In the exact sciences, in which it seems as if they ought to be first dethroned, imagination and mystic reason (that is to say that part of our reason which extends above good sense, draws no conclusions and plays an enormous and lawful part in the hesitations and possibilities of the unknown), our imagination, I was saying, and our mystic reason again occupy a place of honour. In aesthetics, they reign almost undivided. Why should silence be laid upon them in our morality, which fills an intermediary space between the exact sciences and aesthetics? There is no concealing the fact: if they cease to come to the assistance of good sense, if they give up prolonging its work, the whole summit of our morality falls in abruptly. Starting from a certain line which is exceeded by the heroes, the great wise men and even by the majority of mere good men, all the height of our morality is the fruit of our imagination and belongs to mystic reason. The ideal man, as formed by the most enlightened and the most extensive good sense, does not yet correspond, does not even correspond in the slightest degree with the ideal man of our imagination. The latter is infinitely higher, more generous, nobler, more disinterested, more capable of love, of self-abnegation, of devotion and of essential sacrifices. It is a question of knowing which of the two is right or wrong, which has the right of surviving. Or, rather, it is a question of knowing whether some new fact permit us to make this demand and to bring into question the high traditions of human morality.
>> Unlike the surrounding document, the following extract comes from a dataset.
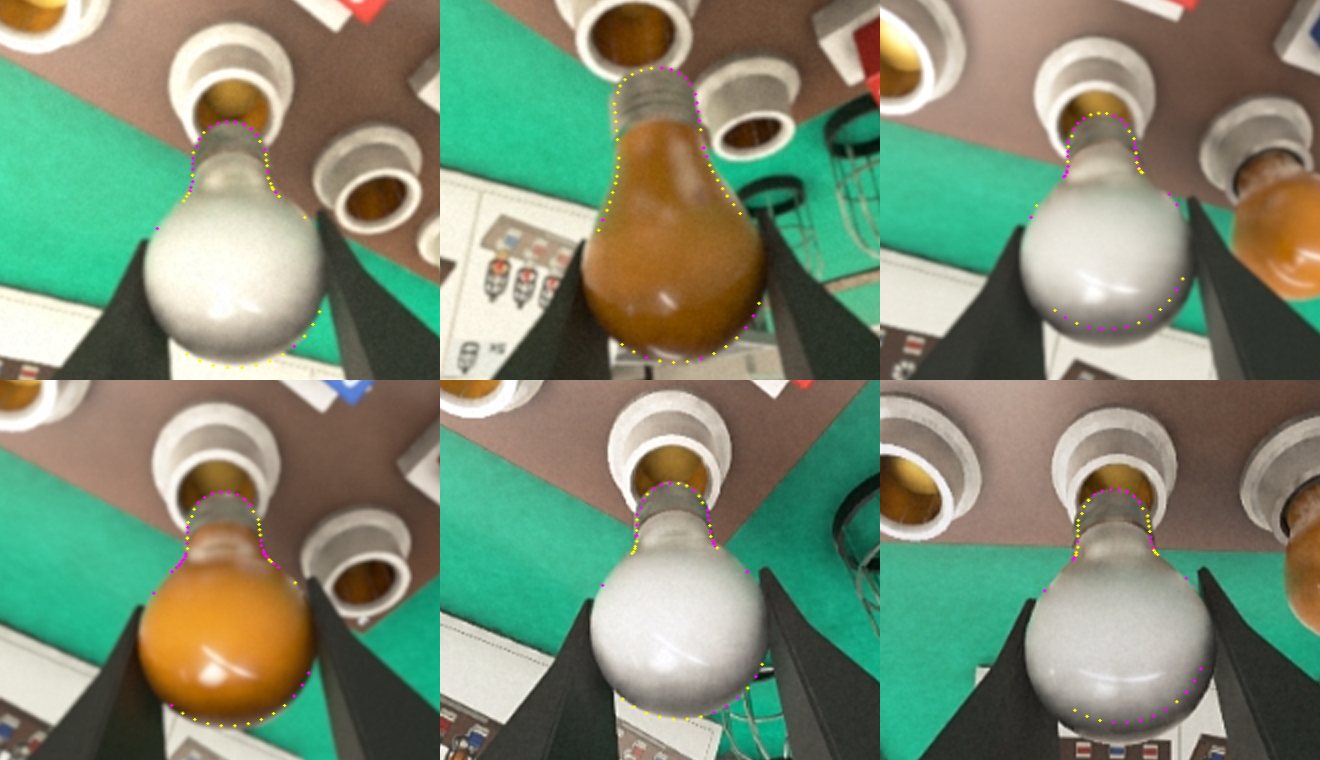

Where shall we find this new fact? Among all the revelations which science has lately given us, is there a single one that authorises us to take anything from the ideal set before us by Marcus Aurelius, for instance? Does the least sign, the least indication, the least presentiment arouse a suspicion that the primitive ideas which hitherto have guided the just man will have to change their direction and that the road of human good-will is a false road? What discovery tells us that it is time to destroy in our conscience all that goes beyond strict justice, that is to say those unnamed virtues which, beyond those necessary to social life, appear to be weaknesses and yet turn the simple decent man into the real and profound good man?
Those virtues, we shall be told, and a host of others that have always formed the perfume of great souls, those virtues would doubtless be in their places in a world wherein the struggle for life was no longer so necessary as it is now on a planet on which the evolution of species is not yet finished. Meanwhile, most of them disarm those who practise them as against those who do not practise them. They trammel the development of those who ought to be the best to the advantage of the less good. They oppose an excellent, but human and particular ideal to the general ideal of life; and this more restricted ideal is necessarily vanquished beforehand.
The objection is a specious one. First of all, this so-called discovery of the struggle for life, in which men seek the source of a new morality, is at bottom but a discovery of words. It is not enough to give an unaccustomed name to an immemorial law in order to render lawful a radical deviation from the human ideal. The struggle for life has existed since the existence of our planet; and not one of its consequences was modified, not one of its riddles solved on the day when men thought that they had taken cognizance of it by adorning it with an appellation which a whim of the vocabulary will change, perhaps, before fifty years have passed. Next, it behoves us to admit that, if these virtues sometimes disarm us in the face of those who do not know them, they disarm us only in very contemptible combats. Certainly, the over-scrupulous man will be deceived by him who is unscrupulous, the too-loving, over-indulgent, too-devoted man will suffer at the hands of him who is less so; but can this be called a victory of the second over the first? In what does this defeat strike at the inner life of the better man? He will lose some material advantage by it; but he would lose much more by leaving uncultivated all the region that extends beyond the morality of good sense. The man who enriches his sensibility enriches his intelligence; and these are the properly human forces that always end by having the last word.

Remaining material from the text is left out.